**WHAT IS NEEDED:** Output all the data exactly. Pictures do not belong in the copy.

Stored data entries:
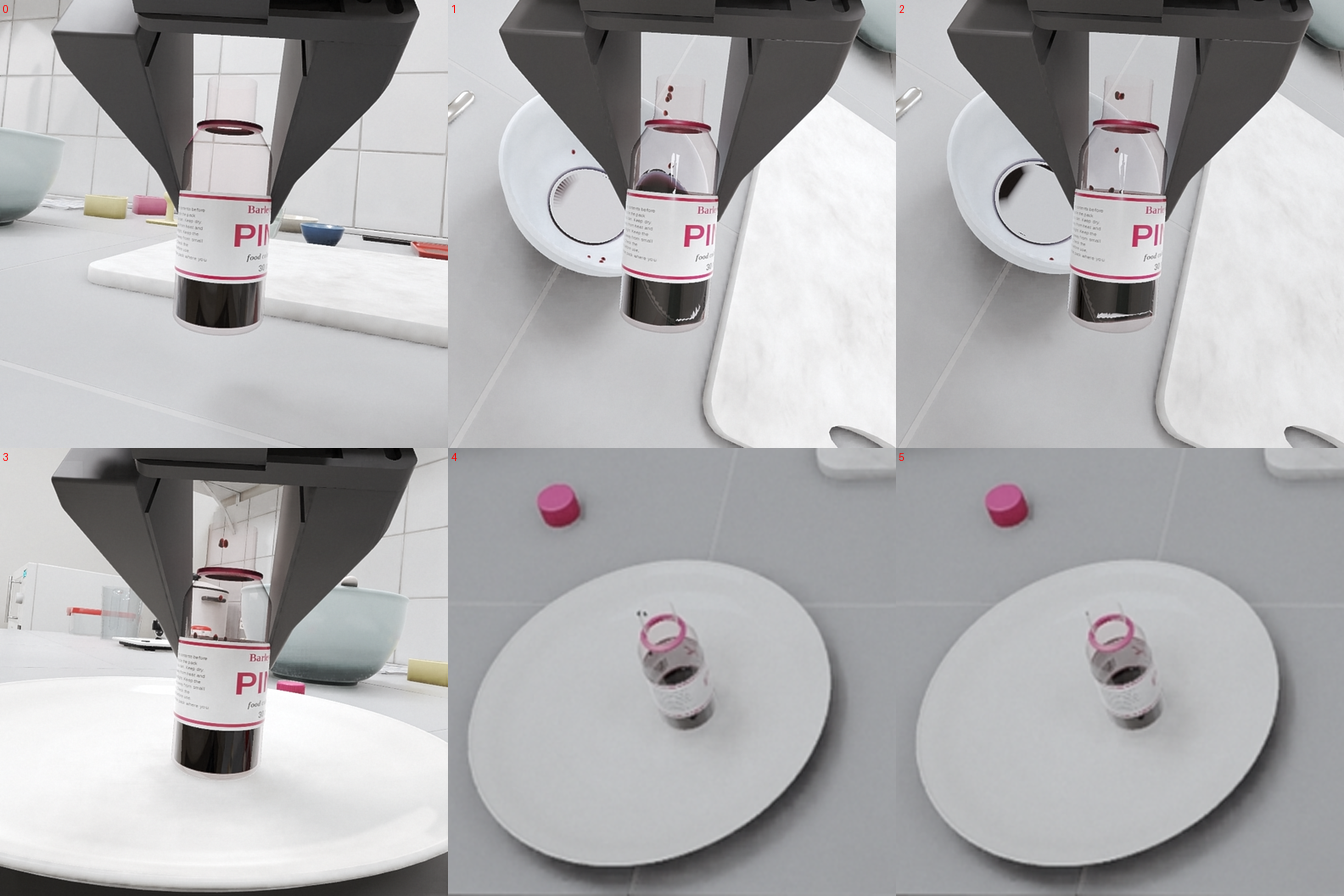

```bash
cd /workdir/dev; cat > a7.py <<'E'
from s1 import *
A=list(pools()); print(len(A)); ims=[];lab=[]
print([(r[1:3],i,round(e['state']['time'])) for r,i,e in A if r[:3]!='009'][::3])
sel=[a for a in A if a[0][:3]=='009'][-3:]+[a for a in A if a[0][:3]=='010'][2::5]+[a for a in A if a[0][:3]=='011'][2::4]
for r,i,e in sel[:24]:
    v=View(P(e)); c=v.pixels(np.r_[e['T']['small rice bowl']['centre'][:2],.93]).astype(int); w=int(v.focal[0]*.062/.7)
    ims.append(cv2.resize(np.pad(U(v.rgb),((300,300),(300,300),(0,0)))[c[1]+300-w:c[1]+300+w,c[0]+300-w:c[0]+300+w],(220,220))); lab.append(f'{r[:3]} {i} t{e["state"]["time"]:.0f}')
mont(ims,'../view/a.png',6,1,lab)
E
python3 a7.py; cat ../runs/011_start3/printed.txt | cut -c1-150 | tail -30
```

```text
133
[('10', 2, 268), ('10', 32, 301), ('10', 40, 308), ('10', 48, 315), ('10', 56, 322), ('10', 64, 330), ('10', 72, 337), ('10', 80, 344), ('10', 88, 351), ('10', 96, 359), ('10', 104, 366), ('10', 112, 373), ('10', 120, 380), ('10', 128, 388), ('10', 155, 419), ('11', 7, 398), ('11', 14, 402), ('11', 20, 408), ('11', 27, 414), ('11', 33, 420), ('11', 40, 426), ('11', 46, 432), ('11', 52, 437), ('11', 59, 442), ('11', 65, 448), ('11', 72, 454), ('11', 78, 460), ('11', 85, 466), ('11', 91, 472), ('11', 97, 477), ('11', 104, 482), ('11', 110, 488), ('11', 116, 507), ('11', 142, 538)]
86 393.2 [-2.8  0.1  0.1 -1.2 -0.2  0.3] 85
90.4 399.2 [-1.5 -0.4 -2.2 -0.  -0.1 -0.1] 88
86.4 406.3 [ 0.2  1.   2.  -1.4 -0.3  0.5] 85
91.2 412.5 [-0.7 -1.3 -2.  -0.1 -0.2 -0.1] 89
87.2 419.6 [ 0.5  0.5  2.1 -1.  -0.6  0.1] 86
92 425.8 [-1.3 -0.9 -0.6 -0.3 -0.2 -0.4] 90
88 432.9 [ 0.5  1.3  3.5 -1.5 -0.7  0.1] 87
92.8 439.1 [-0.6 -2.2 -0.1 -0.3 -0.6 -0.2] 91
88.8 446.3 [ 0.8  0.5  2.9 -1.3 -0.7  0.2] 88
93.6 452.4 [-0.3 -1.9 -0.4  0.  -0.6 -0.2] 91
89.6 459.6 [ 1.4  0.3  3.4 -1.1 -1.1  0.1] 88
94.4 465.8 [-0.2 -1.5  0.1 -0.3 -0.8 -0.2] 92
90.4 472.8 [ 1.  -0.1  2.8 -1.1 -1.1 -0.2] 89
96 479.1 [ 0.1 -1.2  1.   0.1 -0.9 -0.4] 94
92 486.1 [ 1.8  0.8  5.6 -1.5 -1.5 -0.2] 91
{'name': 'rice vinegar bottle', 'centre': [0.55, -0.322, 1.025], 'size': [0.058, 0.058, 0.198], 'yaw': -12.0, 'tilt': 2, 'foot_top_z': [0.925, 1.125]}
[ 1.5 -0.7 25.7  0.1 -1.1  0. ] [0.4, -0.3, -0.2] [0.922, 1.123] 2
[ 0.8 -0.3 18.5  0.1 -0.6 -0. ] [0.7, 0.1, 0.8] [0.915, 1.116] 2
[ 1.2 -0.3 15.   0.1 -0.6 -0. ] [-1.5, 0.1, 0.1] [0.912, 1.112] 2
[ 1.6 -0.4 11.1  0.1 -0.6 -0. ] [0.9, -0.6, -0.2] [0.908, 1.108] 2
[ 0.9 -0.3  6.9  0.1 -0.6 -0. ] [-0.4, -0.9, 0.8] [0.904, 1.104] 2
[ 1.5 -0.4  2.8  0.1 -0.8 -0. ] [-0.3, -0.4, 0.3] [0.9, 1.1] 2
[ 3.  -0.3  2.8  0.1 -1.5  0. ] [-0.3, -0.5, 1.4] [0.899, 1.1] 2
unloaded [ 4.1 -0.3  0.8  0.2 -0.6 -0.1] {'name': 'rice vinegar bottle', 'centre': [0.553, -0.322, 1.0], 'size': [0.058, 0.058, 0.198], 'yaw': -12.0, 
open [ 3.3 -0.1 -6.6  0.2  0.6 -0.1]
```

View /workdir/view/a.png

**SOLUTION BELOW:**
```bash
cd /workdir/dev; cat > a7.py <<'E'
from s1 import *
A=list(pools()); print(len(A)); ims=[];lab=[]
print([(r[1:3],i,round(e['state']['time'])) for r,i,e in A if r[:3]!='009'][::3])
sel=[a for a in A if a[0][:3]=='009'][-3:]+[a for a in A if a[0][:3]=='010'][2::5]+[a for a in A if a[0][:3]=='011'][2::4]
for r,i,e in sel[:24]:
    v=View(P(e)); c=v.pixels(np.r_[e['T']['small rice bowl']['centre'][:2],.93]).astype(int); w=int(v.focal[0]*.062/.7)
    ims.append(cv2.resize(np.pad(U(v.rgb),((300,300),(300,300),(0,0)))[c[1]+300-w:c[1]+300+w,c[0]+300-w:c[0]+300+w],(220,220))); lab.append(f'{r[:3]} {i} t{e["state"]["time"]:.0f}')
mont(ims,'../view/a.png',6,1,lab)
E
python3 a7.py; cat ../runs/011_start3/printed.txt | cut -c1-150 | tail -30
```

```text
133
[('10', 2, 268), ('10', 32, 301), ('10', 40, 308), ('10', 48, 315), ('10', 56, 322), ('10', 64, 330), ('10', 72, 337), ('10', 80, 344), ('10', 88, 351), ('10', 96, 359), ('10', 104, 366), ('10', 112, 373), ('10', 120, 380), ('10', 128, 388), ('10', 155, 419), ('11', 7, 398), ('11', 14, 402), ('11', 20, 408), ('11', 27, 414), ('11', 33, 420), ('11', 40, 426), ('11', 46, 432), ('11', 52, 437), ('11', 59, 442), ('11', 65, 448), ('11', 72, 454), ('11', 78, 460), ('11', 85, 466), ('11', 91, 472), ('11', 97, 477), ('11', 104, 482), ('11', 110, 488), ('11', 116, 507), ('11', 142, 538)]
86 393.2 [-2.8  0.1  0.1 -1.2 -0.2  0.3] 85
90.4 399.2 [-1.5 -0.4 -2.2 -0.  -0.1 -0.1] 88
86.4 406.3 [ 0.2  1.   2.  -1.4 -0.3  0.5] 85
91.2 412.5 [-0.7 -1.3 -2.  -0.1 -0.2 -0.1] 89
87.2 419.6 [ 0.5  0.5  2.1 -1.  -0.6  0.1] 86
92 425.8 [-1.3 -0.9 -0.6 -0.3 -0.2 -0.4] 90
88 432.9 [ 0.5  1.3  3.5 -1.5 -0.7  0.1] 87
92.8 439.1 [-0.6 -2.2 -0.1 -0.3 -0.6 -0.2] 91
88.8 446.3 [ 0.8  0.5  2.9 -1.3 -0.7  0.2] 88
93.6 452.4 [-0.3 -1.9 -0.4  0.  -0.6 -0.2] 91
89.6 459.6 [ 1.4  0.3  3.4 -1.1 -1.1  0.1] 88
94.4 465.8 [-0.2 -1.5  0.1 -0.3 -0.8 -0.2] 92
90.4 472.8 [ 1.  -0.1  2.8 -1.1 -1.1 -0.2] 89
96 479.1 [ 0.1 -1.2  1.   0.1 -0.9 -0.4] 94
92 486.1 [ 1.8  0.8  5.6 -1.5 -1.5 -0.2] 91
{'name': 'rice vinegar bottle', 'centre': [0.55, -0.322, 1.025], 'size': [0.058, 0.058, 0.198], 'yaw': -12.0, 'tilt': 2, 'foot_top_z': [0.925, 1.125]}
[ 1.5 -0.7 25.7  0.1 -1.1  0. ] [0.4, -0.3, -0.2] [0.922, 1.123] 2
[ 0.8 -0.3 18.5  0.1 -0.6 -0. ] [0.7, 0.1, 0.8] [0.915, 1.116] 2
[ 1.2 -0.3 15.   0.1 -0.6 -0. ] [-1.5, 0.1, 0.1] [0.912, 1.112] 2
[ 1.6 -0.4 11.1  0.1 -0.6 -0. ] [0.9, -0.6, -0.2] [0.908, 1.108] 2
[ 0.9 -0.3  6.9  0.1 -0.6 -0. ] [-0.4, -0.9, 0.8] [0.904, 1.104] 2
[ 1.5 -0.4  2.8  0.1 -0.8 -0. ] [-0.3, -0.4, 0.3] [0.9, 1.1] 2
[ 3.  -0.3  2.8  0.1 -1.5  0. ] [-0.3, -0.5, 1.4] [0.899, 1.1] 2
unloaded [ 4.1 -0.3  0.8  0.2 -0.6 -0.1] {'name': 'rice vinegar bottle', 'centre': [0.553, -0.322, 1.0], 'size': [0.058, 0.058, 0.198], 'yaw': -12.0, 
open [ 3.3 -0.1 -6.6  0.2  0.6 -0.1]
```

View /workdir/view/a.png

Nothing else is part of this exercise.